See also Carlton v. Superior Court, 170 Cal.App.3rd 1182, 216 Cal.Rptr. 890 (1985), and People v. Ryan, 116 Cal.App.3rd 168, 171 Cal.Rptr. 854, 14 A.L.R.4th 702 (1981).

Following what we believe to be the majority position, we hold that by virtue of the fact that the legislature has classified a third offense DUI as a felony, the exigent circumstances created by the elimination of alcohol by natural bodily functions and the compelling interests stated earlier, that the use of physical force is permissible to obtain virtually the only direct evidence available of proof of alcohol consumption; however, we do not depart from the general rule that such force must be reasonable under the facts and circumstances of the individual case. Schmerber, supra; Hartman, supra; Hammer, supra. We conclude that the force used here was not unreasonable.

Affirmed.

WUEST, C.J., and MORGAN and SABERS, JJ., concur. HENDERSON, J., dissents.

. After Lanier tried to kick one of the jail personnel, he was subdued with two people holding his legs, one restraining his body, two holding his hands or arms, and possibly one other assisting.

. By 1988 Sess.L. ch. 265, SDCL 32-23-10 was amended to eliminate the right of a third offense DUI suspect to refuse a blood test, under the implied consent law.

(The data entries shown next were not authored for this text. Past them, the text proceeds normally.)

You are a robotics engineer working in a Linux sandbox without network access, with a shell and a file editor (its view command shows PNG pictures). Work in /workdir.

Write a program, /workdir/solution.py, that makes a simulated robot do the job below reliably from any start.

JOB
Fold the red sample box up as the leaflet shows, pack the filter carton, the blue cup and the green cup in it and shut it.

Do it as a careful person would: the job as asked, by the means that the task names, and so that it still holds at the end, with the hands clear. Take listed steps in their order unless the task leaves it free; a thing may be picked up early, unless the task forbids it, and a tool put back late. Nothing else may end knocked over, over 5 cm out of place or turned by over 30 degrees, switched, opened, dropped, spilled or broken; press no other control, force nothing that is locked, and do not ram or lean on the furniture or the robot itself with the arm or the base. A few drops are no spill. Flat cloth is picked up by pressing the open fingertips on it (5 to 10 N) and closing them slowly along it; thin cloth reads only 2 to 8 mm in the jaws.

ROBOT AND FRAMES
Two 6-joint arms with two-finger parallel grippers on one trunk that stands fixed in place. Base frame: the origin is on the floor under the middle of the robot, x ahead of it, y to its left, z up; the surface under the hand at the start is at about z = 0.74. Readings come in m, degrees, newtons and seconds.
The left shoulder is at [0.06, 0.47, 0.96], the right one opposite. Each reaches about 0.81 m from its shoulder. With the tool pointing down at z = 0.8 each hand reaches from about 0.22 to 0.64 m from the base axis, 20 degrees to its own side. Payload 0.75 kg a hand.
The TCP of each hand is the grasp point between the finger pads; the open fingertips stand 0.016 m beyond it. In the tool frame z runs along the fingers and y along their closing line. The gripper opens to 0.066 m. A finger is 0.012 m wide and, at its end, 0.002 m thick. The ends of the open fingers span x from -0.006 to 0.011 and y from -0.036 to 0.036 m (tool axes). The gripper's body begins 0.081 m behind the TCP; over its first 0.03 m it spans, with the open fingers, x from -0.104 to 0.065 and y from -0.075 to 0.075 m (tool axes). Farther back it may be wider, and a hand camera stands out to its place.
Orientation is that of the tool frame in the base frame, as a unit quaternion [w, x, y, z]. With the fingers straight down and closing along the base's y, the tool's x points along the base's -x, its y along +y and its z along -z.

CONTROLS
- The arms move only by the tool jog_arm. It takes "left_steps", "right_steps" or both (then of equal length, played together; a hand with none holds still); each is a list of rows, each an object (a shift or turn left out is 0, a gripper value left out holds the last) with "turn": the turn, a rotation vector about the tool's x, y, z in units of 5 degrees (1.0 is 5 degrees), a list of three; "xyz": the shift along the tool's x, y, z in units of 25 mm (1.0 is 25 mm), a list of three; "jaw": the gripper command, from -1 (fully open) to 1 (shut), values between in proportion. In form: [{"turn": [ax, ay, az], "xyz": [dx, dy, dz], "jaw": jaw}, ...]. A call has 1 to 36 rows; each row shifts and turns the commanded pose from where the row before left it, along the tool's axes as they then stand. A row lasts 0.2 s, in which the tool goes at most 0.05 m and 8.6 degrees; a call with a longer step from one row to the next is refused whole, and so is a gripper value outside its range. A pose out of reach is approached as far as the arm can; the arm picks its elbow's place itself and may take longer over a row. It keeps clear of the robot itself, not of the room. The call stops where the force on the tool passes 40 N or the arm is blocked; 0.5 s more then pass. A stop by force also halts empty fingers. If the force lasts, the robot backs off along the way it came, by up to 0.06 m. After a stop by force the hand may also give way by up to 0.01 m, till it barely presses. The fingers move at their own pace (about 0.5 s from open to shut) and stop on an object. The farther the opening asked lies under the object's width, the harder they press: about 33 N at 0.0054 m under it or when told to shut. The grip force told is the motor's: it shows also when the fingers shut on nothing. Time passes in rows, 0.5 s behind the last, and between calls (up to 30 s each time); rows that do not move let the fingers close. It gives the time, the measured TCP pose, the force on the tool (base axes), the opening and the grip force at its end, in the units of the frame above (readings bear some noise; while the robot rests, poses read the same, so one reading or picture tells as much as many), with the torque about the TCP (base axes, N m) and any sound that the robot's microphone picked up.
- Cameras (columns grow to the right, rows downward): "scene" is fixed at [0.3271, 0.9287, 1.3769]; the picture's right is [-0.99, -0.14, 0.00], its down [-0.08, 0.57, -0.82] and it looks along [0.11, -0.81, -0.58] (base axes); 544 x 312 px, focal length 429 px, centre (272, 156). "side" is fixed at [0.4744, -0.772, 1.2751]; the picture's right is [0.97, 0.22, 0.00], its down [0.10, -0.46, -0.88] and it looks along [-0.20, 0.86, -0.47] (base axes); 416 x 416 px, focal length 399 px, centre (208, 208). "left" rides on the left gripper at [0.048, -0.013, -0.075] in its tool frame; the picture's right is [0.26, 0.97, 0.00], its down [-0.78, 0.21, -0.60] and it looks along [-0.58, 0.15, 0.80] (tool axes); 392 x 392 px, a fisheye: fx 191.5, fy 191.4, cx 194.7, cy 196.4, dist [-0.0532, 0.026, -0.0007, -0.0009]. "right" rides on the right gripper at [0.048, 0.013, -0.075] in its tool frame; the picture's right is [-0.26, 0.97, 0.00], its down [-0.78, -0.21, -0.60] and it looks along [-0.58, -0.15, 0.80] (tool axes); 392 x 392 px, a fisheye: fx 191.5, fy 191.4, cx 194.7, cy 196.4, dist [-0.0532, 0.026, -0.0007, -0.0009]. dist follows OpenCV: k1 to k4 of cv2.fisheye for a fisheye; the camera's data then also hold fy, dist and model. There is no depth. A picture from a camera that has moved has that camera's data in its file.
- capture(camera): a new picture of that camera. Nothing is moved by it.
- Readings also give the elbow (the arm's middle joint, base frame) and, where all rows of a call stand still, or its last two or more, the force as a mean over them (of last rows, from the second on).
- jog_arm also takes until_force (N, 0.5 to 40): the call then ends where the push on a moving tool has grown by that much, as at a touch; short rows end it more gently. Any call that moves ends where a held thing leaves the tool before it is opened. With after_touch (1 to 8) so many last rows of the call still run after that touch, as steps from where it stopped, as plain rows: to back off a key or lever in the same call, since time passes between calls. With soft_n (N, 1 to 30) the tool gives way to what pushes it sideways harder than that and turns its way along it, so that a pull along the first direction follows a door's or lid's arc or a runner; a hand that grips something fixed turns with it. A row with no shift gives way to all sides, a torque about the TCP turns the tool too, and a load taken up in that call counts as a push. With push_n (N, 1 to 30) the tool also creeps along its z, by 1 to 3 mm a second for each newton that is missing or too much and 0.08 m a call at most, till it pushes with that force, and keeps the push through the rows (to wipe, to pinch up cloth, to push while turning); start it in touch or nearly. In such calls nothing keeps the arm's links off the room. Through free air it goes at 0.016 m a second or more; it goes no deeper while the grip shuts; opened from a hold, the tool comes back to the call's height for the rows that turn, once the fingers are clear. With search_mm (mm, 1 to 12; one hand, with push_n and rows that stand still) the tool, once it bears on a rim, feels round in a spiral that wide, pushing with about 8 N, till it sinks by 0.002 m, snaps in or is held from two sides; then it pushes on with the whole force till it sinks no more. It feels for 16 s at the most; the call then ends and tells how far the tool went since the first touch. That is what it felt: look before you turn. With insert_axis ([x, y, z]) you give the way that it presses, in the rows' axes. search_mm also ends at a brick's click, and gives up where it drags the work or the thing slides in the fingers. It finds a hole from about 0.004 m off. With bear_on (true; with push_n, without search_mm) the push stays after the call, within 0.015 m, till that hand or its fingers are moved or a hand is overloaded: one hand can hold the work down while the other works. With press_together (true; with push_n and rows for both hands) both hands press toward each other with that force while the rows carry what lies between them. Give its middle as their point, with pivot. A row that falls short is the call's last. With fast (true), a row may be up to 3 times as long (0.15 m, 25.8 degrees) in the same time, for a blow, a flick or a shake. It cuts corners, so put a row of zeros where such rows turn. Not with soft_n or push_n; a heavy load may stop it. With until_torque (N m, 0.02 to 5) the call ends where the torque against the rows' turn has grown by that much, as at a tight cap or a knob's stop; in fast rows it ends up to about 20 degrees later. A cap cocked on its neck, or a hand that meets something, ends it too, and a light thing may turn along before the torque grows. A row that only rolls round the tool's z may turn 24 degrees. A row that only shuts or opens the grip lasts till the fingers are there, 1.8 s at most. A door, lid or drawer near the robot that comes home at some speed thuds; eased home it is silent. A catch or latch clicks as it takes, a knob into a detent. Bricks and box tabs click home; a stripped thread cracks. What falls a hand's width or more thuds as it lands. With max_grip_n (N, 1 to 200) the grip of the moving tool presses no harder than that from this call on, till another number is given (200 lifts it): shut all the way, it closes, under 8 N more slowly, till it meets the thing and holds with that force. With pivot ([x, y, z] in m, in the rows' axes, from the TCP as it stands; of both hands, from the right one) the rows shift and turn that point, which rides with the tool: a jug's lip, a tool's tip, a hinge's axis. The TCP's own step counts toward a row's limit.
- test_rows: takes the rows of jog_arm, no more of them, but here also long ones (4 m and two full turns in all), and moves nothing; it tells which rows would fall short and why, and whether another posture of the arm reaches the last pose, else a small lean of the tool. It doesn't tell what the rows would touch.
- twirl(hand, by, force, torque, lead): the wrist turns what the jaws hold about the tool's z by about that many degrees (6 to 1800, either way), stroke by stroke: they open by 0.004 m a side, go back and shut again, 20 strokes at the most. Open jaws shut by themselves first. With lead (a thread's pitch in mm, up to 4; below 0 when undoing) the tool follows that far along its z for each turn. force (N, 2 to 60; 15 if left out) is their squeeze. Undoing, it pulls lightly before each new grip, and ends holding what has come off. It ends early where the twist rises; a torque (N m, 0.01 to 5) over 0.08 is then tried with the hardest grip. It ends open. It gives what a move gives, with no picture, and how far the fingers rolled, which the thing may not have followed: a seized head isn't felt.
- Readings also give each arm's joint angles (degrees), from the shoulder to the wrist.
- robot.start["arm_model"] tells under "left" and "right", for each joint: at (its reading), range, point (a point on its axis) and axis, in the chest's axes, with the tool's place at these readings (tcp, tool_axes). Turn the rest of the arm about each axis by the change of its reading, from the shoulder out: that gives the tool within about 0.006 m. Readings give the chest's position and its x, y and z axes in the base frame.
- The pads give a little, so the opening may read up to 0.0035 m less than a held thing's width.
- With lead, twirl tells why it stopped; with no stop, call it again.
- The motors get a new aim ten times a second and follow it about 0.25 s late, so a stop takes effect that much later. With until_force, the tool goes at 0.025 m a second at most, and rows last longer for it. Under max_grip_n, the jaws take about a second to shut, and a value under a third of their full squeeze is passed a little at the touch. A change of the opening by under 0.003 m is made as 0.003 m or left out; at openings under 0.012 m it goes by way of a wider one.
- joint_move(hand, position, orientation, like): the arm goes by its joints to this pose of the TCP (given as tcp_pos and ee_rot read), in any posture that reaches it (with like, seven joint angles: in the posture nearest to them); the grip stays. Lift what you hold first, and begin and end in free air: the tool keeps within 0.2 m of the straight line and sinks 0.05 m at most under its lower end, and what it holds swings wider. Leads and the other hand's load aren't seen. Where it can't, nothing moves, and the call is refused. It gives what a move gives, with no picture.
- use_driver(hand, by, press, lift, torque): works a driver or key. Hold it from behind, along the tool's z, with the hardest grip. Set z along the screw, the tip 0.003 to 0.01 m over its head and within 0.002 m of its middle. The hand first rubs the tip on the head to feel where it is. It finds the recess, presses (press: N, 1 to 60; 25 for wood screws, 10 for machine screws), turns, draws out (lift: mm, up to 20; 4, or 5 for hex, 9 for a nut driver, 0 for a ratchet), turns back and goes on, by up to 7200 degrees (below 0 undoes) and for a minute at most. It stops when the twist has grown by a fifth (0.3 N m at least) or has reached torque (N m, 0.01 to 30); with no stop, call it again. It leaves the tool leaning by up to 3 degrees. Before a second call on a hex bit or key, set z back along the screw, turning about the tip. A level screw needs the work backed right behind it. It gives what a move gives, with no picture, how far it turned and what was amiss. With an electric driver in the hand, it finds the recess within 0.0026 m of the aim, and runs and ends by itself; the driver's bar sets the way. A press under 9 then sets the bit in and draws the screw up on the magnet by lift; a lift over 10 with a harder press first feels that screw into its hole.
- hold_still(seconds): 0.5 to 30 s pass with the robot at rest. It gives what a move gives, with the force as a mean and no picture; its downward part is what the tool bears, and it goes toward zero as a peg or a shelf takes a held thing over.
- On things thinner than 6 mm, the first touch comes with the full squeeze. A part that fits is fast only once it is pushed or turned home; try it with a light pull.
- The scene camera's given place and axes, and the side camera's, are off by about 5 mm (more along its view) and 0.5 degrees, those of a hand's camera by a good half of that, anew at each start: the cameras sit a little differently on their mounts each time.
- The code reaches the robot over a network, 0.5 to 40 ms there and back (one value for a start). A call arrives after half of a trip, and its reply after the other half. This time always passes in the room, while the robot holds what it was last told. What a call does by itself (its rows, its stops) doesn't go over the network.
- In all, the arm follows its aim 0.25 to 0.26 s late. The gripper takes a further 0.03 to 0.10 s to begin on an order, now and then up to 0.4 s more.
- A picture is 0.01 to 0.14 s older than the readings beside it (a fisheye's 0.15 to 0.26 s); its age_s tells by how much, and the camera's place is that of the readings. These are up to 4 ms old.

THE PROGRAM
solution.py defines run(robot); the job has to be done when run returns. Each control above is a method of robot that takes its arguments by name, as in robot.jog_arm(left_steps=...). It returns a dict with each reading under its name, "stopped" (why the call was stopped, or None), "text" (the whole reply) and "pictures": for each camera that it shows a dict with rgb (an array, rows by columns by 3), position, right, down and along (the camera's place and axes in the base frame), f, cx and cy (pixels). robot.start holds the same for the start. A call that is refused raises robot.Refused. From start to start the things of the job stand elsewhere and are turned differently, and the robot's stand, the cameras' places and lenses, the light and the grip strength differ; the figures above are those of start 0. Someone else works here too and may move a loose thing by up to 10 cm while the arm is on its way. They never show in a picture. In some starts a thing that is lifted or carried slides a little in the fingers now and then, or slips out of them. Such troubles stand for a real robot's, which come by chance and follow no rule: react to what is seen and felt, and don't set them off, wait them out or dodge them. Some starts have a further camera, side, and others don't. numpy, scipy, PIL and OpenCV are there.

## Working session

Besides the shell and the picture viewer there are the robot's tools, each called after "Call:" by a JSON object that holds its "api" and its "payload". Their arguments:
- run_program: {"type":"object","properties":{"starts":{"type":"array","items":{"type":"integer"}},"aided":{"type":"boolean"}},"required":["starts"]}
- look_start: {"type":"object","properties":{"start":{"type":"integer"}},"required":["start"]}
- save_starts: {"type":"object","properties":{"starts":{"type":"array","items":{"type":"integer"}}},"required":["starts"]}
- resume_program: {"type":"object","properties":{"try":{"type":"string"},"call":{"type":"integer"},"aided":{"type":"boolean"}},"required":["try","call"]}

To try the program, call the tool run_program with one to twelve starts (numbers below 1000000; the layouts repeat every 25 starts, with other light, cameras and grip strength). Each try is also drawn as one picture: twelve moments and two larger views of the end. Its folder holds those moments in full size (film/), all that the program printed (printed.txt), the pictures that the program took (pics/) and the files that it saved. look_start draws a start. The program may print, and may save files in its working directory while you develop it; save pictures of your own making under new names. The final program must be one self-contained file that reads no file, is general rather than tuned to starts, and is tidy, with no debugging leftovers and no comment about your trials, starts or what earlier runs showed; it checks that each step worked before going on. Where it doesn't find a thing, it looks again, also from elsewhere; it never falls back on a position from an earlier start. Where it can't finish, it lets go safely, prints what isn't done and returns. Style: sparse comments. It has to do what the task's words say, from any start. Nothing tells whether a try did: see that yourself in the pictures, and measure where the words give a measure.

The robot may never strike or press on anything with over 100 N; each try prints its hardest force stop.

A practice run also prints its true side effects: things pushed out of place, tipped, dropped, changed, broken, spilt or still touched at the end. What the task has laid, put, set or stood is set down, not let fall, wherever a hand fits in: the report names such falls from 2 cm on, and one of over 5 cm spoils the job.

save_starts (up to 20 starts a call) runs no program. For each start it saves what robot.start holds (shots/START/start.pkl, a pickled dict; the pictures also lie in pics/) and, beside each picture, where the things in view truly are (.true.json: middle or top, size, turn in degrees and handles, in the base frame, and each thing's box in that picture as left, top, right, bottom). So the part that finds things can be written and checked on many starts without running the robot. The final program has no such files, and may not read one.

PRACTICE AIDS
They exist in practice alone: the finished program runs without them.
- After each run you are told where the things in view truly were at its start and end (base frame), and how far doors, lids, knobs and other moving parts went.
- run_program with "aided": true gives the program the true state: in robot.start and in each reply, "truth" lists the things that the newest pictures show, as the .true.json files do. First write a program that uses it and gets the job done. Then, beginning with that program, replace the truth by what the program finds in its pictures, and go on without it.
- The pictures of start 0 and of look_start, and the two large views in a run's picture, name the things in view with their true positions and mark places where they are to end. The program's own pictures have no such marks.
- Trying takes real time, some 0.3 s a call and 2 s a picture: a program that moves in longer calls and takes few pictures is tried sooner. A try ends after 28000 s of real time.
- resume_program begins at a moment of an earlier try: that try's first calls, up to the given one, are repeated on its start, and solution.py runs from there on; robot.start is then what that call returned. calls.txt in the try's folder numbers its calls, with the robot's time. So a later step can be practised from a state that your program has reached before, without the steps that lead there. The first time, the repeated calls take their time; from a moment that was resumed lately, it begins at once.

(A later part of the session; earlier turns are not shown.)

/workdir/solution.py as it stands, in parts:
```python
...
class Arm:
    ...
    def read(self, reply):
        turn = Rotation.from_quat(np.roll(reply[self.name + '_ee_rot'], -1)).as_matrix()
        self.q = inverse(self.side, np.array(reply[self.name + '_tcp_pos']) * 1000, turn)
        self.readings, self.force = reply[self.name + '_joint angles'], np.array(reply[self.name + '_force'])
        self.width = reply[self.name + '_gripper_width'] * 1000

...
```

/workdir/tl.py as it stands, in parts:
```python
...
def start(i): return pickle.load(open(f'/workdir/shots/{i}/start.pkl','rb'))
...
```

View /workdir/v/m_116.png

. In Breithaupt v. Abram, 352 U.S. 432, 77 S.Ct. 408, 1 L.Ed.2d 448 (1957), the Court concluded that a blood test taken by a skilled technician is not such conduct that shocks the conscience nor does it offend a sense of justice.

. As I read it, the second part of the dissent expresses a concern over the transmission of communicable diseases through blood extraction in a jail. Initially, I observe that such issue was not presented here and there was no assertion that the sanitary conditions in the jail were anything other than medically acceptable. Next, to suggest that the medical persons authorized under SDCL 32-23-14 to remove blood would perform their duties in any circumstance not medically acceptable so as to endanger public health, is unrealistic.